The UN and Ethiopian refugee organizations said on Tuesday that over 100,000 people had sought safety in a remote part of Ethiopia in the past month after escaping hostilities in Somaliland, the country of Somalia’s self-declared separate region.

The UN High Commissioner for Refugees (UNHCR) estimates that 98,000 people have arrived in three woredas (districts) bordering Somaliland since February 6, citing sources in the Doolo administrative zone, which is a part of Ethiopia’s Somali region and is situated at the country’s southernmost point, more than 1,300 km off the bad road from Addis Ababa.

Refugees queuing in one of the districts neighboring Somaliland /Vatican News/

Tesfahun Gobezay, director general of the Refugees and Returnees Service (RRS), an Ethiopian government body, stated during a press conference in Addis Ababa that, “We will corroborate these figures” with the registration that has started.

Tesfahun Gobezay, director general of the Refugees and Returnees Service (RRS) /FBC/

He said that the migrants were “mainly women and children” and that “29,000 refugees have already been registered and the number is increasing according to the most recent data that was made public on Monday.

If their number is confirmed, their presence will increase the population of the three woredas in question by 40%, or around 236,000 people, who are already suffering greatly from the drought that is afflicting the Horn of Africa as a whole.
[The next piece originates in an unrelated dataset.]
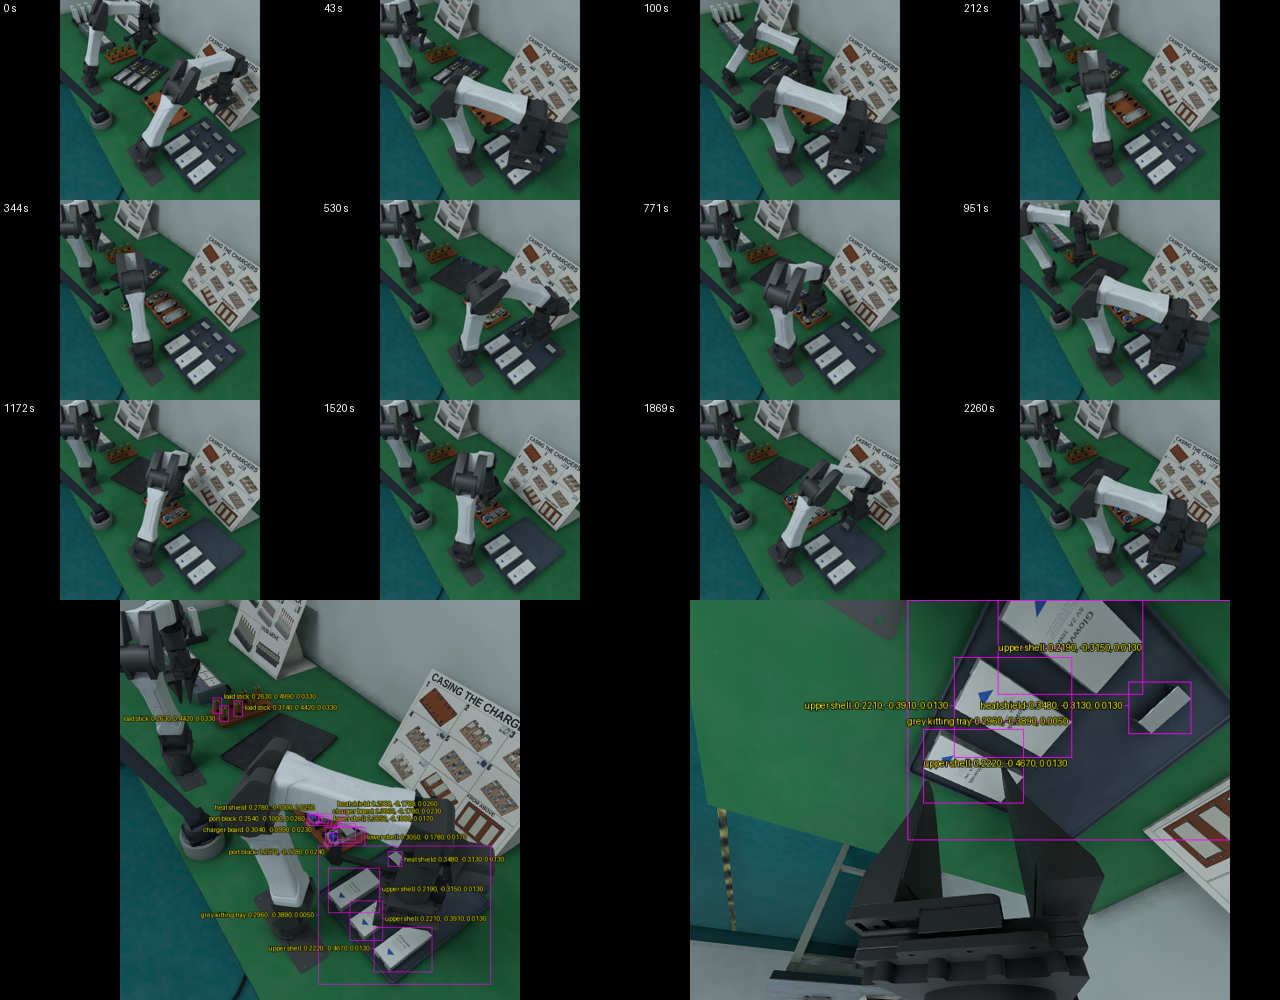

Tesfahun said that “It is an area lacking infrastructure and with little socio-economic development, which has been struggling with a drought for four years.” The locals, stricken by the drought and other difficulties, were the first to assist the refugees even before we arrived, hosting them in their houses and sharing their little food supplies according to him.

Housing, food, water, medical aid: the requirements are vast and “quite urgent”, stressed Mr. Dian Balde, believing “very important that our support does not only take into account the refugees, but also their hosts”.

Mamadou Dian Balde, Deputy Director, Division of Resilience and Solutions, UNHCR /Flickr/

So that people may return home, the refugees are also requesting that the current issue (in Somaliland) be resolved. According to the UNHCR, Ethiopia, which has a population of around 120 million, was already housing more than 880,000 refugees before the arrival of the Somaliland refugees, the majority of whom were fleeing South Sudan, Somalia, Eritrea, and Sudan.

Somaliland, a former British colony, unilaterally declared its independence from Somalia in 1991 as the nation was descended into instability from which it has yet to escape. Although having its own institutions, Somaliland’s independence has never been acknowledged by the international world.